The crowd, which included musicians, actors, visual artists, arts administrators and even a few people who claimed not to have a creative bone in their bodies, was lively despite the stormy weather and the 8:30 a.m. hour, chatting as they enjoyed free coffee and doughnuts, and commenting on each others' answers to a question on a name tag handed out when they arrived: "What advice would you give to your younger self?"
After 30 minutes of socializing and opening remarks by Creative Mornings chapter host Kerry Skiles and Thalian Hall director Shane Fernando, it was time for the main event: A Ted Talk-like presentation by James Tritten of Wilmington label Fort Lowell Records on the topic of "reflection."
"People in creative fields or who are doing creative projects, there's always something you can learn from them," Skiles said during an interview a week or so after Creative Mornings made its Wilmington debut. "It's really about just connecting with people in the community. We want this to reflect what the community needs."
The Creative Mornings motto? "Everyone is creative."
Skiles, a native of Edenton, lived in Wilmington in the early 2000s before moving to Raleigh, where she lived for about two decades before returning to Wilmington a couple of years ago.
During her time in Raleigh she attended monthly Creative Mornings meet-ups for close to a decade, and "every time I left one, I was like, 'I'm so inspired,'" she said.
When she looked for a Wilmington chapter of Creative Mornings and found there wasn't one, she decided to start her own. Founded in Brooklyn in 2008, Creative Mornings now boasts some 238 chapters in 69 countries. According to its website, about 70,000 people attend a Creative Mornings event worldwide each month.
Events are typically held on the last Friday morning of the month, with all chapters hosting a speaker who expounds on a common theme. In September, it was "reflection."
Aside from a minor technical glitch that cropped up when slides she had prepared didn't project properly, the inaugural event seemed to go swimmingly.
"It became bigger than we expected," Skiles said, "And that was just from word of mouth."
September's speaker, James Tritten of Fort Lowell Records, told the story of how the label he runs with wife, the singer Tracy Shedd, started in Tuscon, Arizona, and responded to a tragic shooting there in 2011 by trying to put positive energy back into the community via a compilation album of local bands that raised money for anti-violence causes.
The label has released 76 albums since its founding 2009, the majority of them since Tritten and Shedd moved to Wilmington in 2018. In 2020, inspired by the George Floyd/Black Lives Matter protests, Fort Lowell released a compilation album of Wilmington bands called "GROW" that has funded scholarships for a half-dozen students through the Wilmington chapter of the NAACP.

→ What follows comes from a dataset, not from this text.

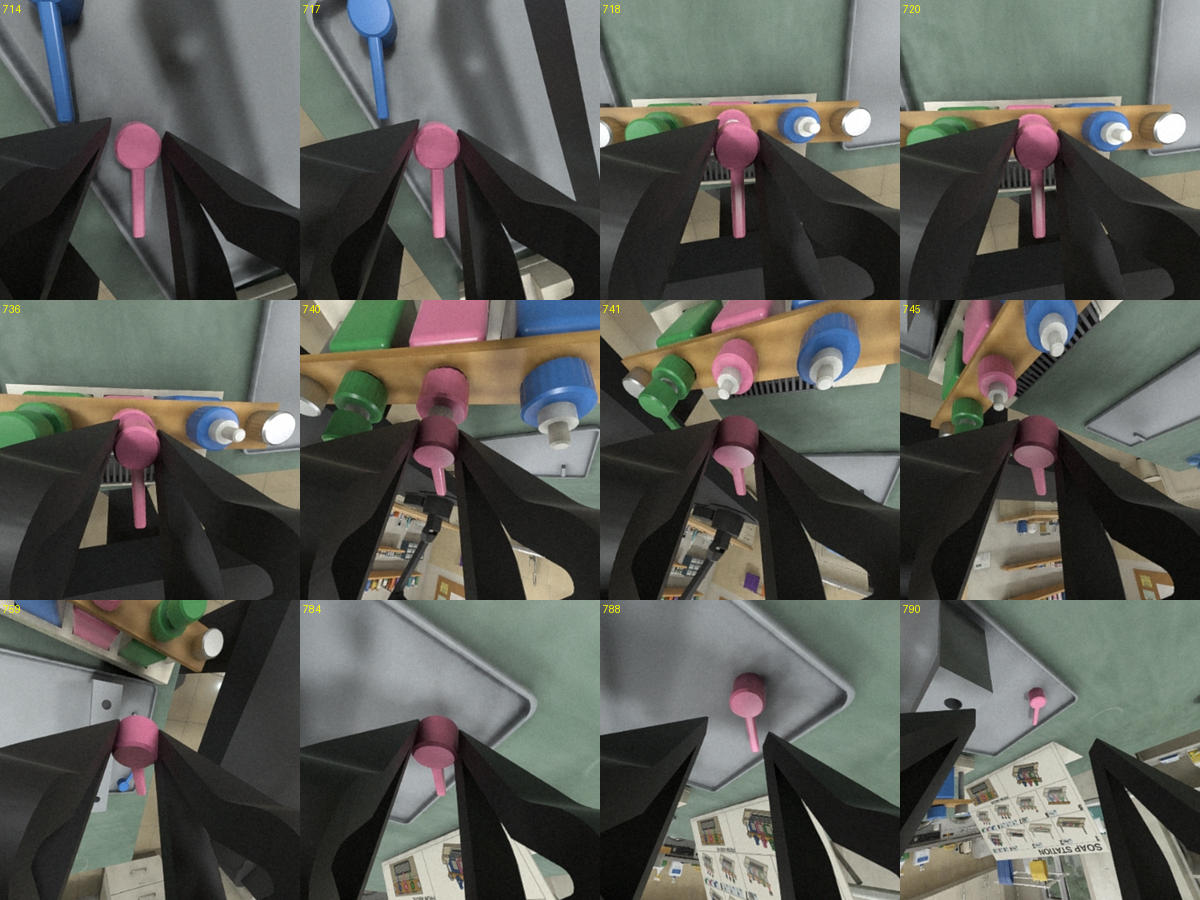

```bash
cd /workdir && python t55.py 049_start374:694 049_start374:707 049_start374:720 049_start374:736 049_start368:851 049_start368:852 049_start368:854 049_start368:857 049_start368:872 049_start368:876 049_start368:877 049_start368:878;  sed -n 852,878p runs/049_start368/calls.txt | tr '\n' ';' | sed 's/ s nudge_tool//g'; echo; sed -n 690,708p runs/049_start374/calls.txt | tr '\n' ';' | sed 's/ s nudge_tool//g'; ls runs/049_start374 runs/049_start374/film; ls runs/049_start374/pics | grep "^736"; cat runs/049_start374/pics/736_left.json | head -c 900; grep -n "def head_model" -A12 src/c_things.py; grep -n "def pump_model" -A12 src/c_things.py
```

That project, Tritten said, "helped us realize the beauty of what was here," and he also talked about the label's "This Water Is Life" series of albums that pairs Wilmington indie rockers with local hip-hop artists to raise money for environmental causes.
"We took it as an opportunity to share the story of Fort Lowell. To reflect back, but also creating this idea of, 'I just want to shed light on the things around me,'" Tritten said. "I went at it wanting to ensure that there was an opportunity for inspiration to be had."
In talking with people after his talk and "having people tell me, 'That really was inspiring,' I definitely left feeling good," Tritten said.
When Skiles first asked him to speak at Creative Mornings, Tritten said, "My first question was, 'Where's the money?' If anyone was making money off this, I was going to have a problem with it. I quickly recognized Kerry is doing exactly what I'm doing, which is trying to shed light on our peers and our community."
After talking with her, he said, "I realized, I have to be involved with this."
Skiles said that Creative Mornings meet-ups are required by the national organization to be free, with volunteer labor and meeting space, food and coffee all donated.
"That's kind of the beauty of it," Skiles said. "Chapters aren't run as profit-making machines, and there's not this underbelly of having to raise money."
The idea is for the meet-up to be in a new place each month, at least at first, though Skiles said it might evolve into having "a go-to place sprinkled in with other locations."
Wilmington's second Creative Mornings meet-up will be 8:30 a.m. Friday, Oct. 25 at the Cameron Art Museum and feature filmmaker Christopher Everett, director of the 1898 documentary "Wilmington on Fire" and co-founder of Wilmington's Three Chambers Festival, which has a combined focus on film, hip-hop and martial arts.
"I've always been a fan of Creative Mornings. It's like Ted Talk for creatives," Everett said. "I plan on talking about creating a vision for a creative future. This story is important to me."
Skiles said that, as speakers, Tritten and Everett "appealed to me in different ways. They had an idea and they wanted to bring it to life, and that's just inspiring."
Friday, October 11, 2024
OUT NOW: Al Foul 'Come Back a Dog' [Final LP]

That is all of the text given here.